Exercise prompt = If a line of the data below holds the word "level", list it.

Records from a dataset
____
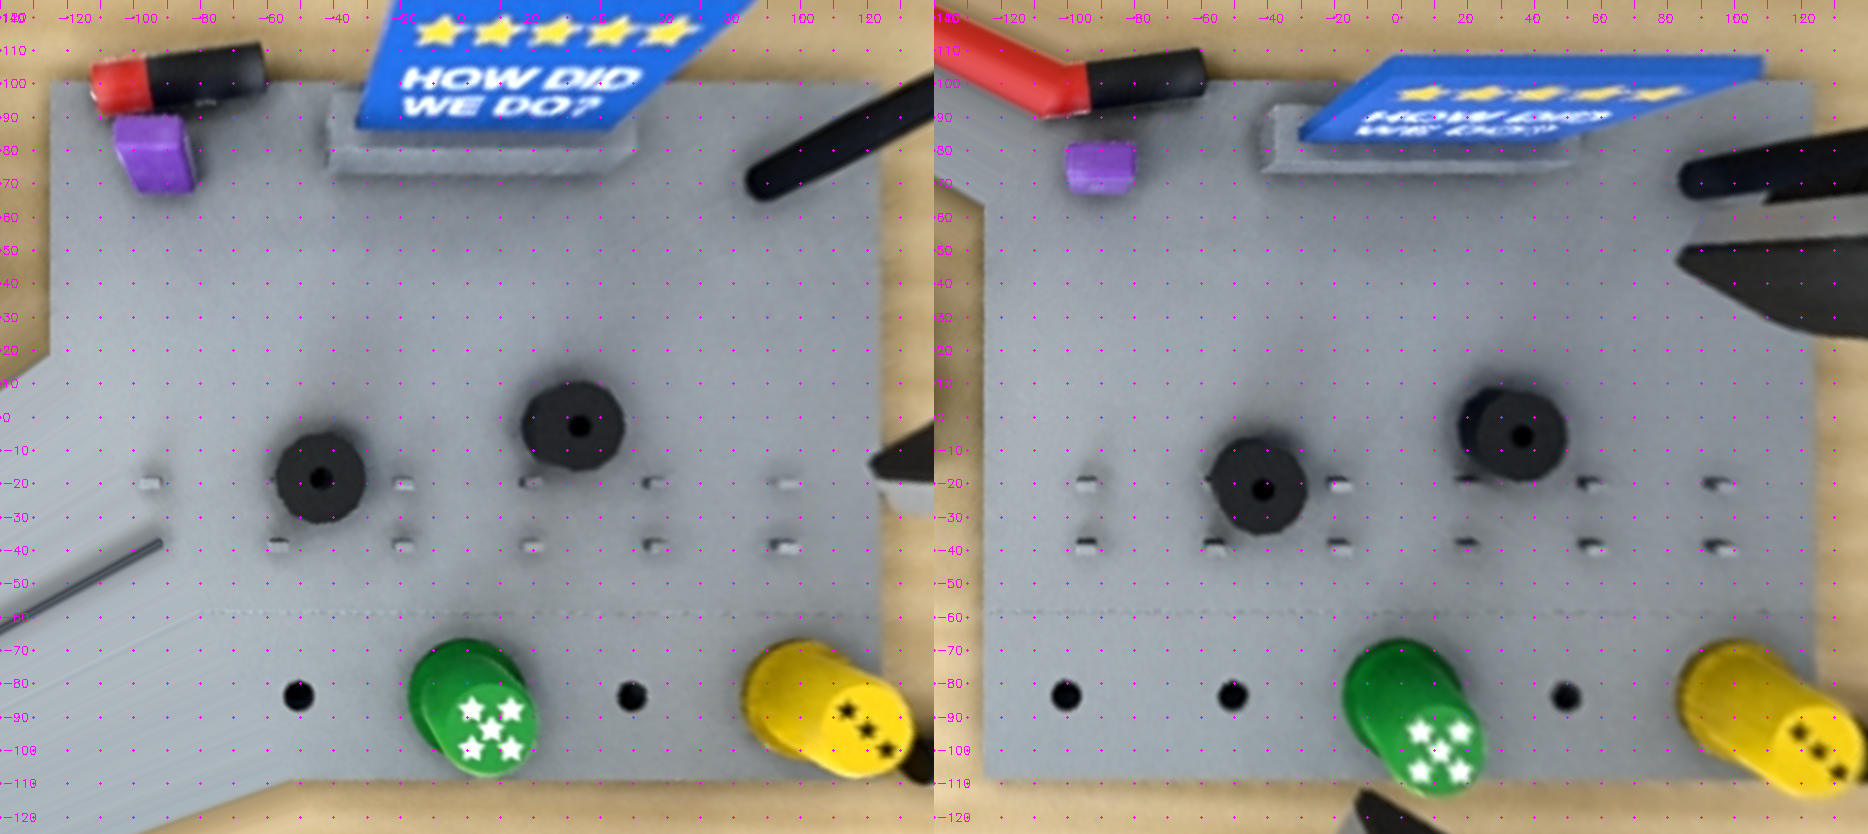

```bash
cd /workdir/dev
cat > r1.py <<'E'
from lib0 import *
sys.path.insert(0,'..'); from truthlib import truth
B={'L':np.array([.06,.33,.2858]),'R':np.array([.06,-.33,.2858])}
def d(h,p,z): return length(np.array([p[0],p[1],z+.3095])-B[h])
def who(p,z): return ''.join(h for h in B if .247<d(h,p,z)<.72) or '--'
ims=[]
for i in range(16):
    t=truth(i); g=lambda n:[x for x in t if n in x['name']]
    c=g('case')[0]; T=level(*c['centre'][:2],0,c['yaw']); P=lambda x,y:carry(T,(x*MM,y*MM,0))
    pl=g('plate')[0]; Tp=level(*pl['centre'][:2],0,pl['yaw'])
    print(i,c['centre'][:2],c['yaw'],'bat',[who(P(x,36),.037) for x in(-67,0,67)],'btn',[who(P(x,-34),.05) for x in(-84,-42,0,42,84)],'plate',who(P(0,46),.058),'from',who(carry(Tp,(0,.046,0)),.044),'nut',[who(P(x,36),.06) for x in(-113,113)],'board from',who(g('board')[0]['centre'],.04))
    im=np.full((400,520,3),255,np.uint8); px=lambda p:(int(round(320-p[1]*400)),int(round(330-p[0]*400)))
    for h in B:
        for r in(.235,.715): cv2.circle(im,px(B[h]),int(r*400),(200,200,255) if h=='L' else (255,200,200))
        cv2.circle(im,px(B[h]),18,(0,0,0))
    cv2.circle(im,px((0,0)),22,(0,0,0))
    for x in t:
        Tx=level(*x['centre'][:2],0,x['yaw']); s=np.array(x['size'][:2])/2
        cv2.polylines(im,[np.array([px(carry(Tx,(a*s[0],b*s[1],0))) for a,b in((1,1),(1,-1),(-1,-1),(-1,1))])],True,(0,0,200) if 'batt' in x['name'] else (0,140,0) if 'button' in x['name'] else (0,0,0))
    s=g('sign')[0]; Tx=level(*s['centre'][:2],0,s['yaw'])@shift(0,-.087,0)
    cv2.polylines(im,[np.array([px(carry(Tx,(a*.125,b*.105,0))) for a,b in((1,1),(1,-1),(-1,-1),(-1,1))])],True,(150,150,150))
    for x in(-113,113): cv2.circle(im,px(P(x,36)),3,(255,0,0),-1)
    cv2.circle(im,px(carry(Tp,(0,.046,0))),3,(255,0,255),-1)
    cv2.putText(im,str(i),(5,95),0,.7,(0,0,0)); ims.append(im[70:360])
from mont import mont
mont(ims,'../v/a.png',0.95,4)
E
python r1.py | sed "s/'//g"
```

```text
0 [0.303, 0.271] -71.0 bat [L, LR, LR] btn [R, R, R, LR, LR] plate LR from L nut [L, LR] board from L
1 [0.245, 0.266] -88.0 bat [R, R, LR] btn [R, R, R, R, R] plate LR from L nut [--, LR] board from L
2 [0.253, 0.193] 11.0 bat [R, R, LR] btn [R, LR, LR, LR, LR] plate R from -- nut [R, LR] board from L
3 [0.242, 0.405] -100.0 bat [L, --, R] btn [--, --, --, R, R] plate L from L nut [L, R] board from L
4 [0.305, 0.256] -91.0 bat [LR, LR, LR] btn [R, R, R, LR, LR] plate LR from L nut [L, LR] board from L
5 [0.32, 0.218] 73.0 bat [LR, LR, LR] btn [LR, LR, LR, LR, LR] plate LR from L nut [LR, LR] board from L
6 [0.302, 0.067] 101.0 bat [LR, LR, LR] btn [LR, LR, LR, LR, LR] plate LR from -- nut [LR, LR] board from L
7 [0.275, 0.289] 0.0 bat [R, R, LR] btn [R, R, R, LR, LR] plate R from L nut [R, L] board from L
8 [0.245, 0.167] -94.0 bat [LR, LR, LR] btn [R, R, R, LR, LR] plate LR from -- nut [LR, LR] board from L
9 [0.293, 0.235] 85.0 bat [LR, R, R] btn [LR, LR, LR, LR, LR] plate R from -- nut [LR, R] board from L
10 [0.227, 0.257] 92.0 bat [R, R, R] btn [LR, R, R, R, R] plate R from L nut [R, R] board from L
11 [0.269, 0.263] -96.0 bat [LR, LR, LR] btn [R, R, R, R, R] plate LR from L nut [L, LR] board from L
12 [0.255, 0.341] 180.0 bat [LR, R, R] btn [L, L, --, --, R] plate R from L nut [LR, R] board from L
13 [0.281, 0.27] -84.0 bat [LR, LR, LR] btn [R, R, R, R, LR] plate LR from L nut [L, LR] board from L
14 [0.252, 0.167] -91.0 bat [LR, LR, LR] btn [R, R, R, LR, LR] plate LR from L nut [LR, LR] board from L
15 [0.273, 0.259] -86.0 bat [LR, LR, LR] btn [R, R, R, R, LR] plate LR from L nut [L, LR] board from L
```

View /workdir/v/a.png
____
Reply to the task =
    c=g('case')[0]; T=level(*c['centre'][:2],0,c['yaw']); P=lambda x,y:carry(T,(x*MM,y*MM,0))
    pl=g('plate')[0]; Tp=level(*pl['centre'][:2],0,pl['yaw'])
        Tx=level(*x['centre'][:2],0,x['yaw']); s=np.array(x['size'][:2])/2
    s=g('sign')[0]; Tx=level(*s['centre'][:2],0,s['yaw'])@shift(0,-.087,0)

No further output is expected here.